One of the biggest challenges is measurement. Traditional healthcare metrics focus primarily on the inpatient setting: length of stay, procedural outcomes, and patient satisfaction. However, the most meaningful effects of food-based interventions occur outside the hospital and over longer periods of time. Demonstrating impact, therefore, requires a different approach.
Rather than evaluating isolated encounters, organizations must evaluate outcomes at the cohort level—comparing high-risk patients receiving an intervention with clinically similar patients who are not. Over time, differences in utilization patterns, clinical markers, and cost may emerge. For patients, key indicators may include improvements in modifiable risk factors such as blood glucose, blood pressure, and adherence to care plans. Operationally, health systems may see reductions in unplanned or unreimbursed utilization.
It’s important to note that even with this approach, the path is not always linear. A patient enrolled in a program may still require hospitalization for an unrelated issue. What matters is whether the overall trajectory across a population improves.
Measurement is further complicated by the lack of standardization across programs.
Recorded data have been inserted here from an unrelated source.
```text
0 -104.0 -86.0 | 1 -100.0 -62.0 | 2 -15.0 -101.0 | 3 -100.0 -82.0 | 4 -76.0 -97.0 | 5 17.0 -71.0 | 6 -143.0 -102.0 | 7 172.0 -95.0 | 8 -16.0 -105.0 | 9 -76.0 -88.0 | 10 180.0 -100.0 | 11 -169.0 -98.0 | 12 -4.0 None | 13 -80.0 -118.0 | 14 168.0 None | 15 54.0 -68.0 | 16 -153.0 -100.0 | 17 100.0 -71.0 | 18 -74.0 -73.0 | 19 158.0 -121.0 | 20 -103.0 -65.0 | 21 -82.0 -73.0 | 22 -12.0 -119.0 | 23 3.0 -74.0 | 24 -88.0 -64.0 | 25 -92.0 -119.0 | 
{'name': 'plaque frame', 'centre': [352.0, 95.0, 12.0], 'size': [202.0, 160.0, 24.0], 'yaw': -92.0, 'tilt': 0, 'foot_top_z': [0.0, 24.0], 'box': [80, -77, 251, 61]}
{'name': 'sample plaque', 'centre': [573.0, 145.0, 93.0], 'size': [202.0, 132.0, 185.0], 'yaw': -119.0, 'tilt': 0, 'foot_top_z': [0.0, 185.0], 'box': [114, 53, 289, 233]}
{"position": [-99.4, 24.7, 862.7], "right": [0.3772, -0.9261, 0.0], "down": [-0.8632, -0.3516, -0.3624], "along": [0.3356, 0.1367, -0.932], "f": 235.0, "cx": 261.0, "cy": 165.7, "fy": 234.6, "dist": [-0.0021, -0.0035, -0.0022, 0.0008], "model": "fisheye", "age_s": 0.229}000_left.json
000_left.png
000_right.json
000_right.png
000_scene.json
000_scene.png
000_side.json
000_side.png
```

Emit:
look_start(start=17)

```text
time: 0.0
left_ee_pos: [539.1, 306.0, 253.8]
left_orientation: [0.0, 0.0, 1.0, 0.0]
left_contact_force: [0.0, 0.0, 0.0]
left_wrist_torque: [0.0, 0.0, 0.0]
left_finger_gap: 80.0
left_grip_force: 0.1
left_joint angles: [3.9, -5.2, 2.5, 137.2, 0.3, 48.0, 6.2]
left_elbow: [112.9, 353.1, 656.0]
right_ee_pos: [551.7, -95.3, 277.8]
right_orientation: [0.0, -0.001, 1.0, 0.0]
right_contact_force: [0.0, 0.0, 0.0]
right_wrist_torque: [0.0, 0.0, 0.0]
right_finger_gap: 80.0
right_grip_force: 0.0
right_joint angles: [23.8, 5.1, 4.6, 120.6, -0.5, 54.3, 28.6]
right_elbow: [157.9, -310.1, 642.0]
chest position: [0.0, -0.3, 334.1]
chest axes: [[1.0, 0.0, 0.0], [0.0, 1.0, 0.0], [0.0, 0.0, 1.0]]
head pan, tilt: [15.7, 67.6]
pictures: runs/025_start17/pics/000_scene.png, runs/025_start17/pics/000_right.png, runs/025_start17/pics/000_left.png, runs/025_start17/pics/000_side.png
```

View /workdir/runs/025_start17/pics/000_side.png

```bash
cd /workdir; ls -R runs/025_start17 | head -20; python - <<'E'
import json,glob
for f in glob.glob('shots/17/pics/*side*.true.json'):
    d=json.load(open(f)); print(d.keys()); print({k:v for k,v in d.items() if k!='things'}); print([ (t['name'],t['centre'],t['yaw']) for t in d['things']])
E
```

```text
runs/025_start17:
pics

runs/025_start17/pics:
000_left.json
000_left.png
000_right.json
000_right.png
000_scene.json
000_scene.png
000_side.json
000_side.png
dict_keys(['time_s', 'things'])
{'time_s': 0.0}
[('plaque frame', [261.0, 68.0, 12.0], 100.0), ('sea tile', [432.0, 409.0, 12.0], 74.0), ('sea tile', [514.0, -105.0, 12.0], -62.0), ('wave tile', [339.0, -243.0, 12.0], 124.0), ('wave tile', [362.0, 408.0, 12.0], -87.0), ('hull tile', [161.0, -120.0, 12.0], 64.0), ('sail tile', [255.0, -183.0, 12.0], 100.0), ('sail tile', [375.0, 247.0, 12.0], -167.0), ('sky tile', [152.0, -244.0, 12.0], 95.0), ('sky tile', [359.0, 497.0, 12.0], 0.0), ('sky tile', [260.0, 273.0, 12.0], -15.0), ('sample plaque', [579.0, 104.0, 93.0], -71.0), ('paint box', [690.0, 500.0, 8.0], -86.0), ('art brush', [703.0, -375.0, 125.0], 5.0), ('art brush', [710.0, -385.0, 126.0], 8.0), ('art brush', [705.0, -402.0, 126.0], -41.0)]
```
Definitions vary, data is fragmented, and benchmarks are still evolving. This makes it difficult for organizations to compare results or establish clear expectations.
At the same time, the absence of standardization creates opportunity. Health systems are seeking clearer frameworks to structure programs, define meaningful metrics, and scale effectively. Data, benchmarking, and shared approaches will be essential to bringing consistency and credibility to this space and enabling broader adoption.
The risk of waiting—and what comes next
As food as medicine continues to evolve, health systems face a strategic choice. Organizations that begin building these capabilities now can integrate them into broader care transformation efforts, align more effectively with value-based models, and strengthen their ability to manage complex populations over time.
Those that delay may find themselves continuing to invest heavily in downstream care while facing increasing pressure to address upstream drivers of health. Retrofitting care models later may prove more complex, costly, and difficult to scale.
The risk is not simply missing an emerging trend. It is falling behind a broader shift in how health systems are expected to perform. Increasingly, hospitals are not viewed solely as places for treatment, but as partners in maintaining and improving community health. That expectation brings new responsibilities—and new opportunities to rethink how care is delivered.
Food as medicine sits squarely within that shift. It connects clinical outcomes with everyday behaviors, hospital-based care with community resources, and short-term interventions with long-term health trajectories.
In that sense, the opportunity extends well beyond the plate.
For health systems navigating the pressures of chronic disease, rising costs, and evolving expectations, the question is how effectively nutrition can be integrated into the strategies that define performance—and how quickly organizations can translate that understanding into measurable impact.
Turn insight into action: The Vizient Food as Medicine Program helps clients bridge the gap between imagining an offering which screens, identifies, and assists high risk patients, to operationalizing a program that can improve patient outcomes. Contact Erin Shepherd to discuss your health system’s needs and opportunities.
- Food as medicine is not a food program. It is a targeted clinical intervention for high-risk populations with measurable impact.
- The opportunity is upstream: addressing modifiable drivers like nutrition to reduce avoidable, high-cost utilization.
- As expectations shift toward whole-person, value-based care, the risk is not acting too early, it is acting too late.
- Broad, universal approaches dilute impact. Leading organizations focus resources where risk—and return—are highest.
- This is a care model shift, not an add-on. It requires coordination across clinical, operational and community ecosystems.
- The challenge is not awareness but proving value. Without clear measurement, these programs struggle to scale or sustain investment.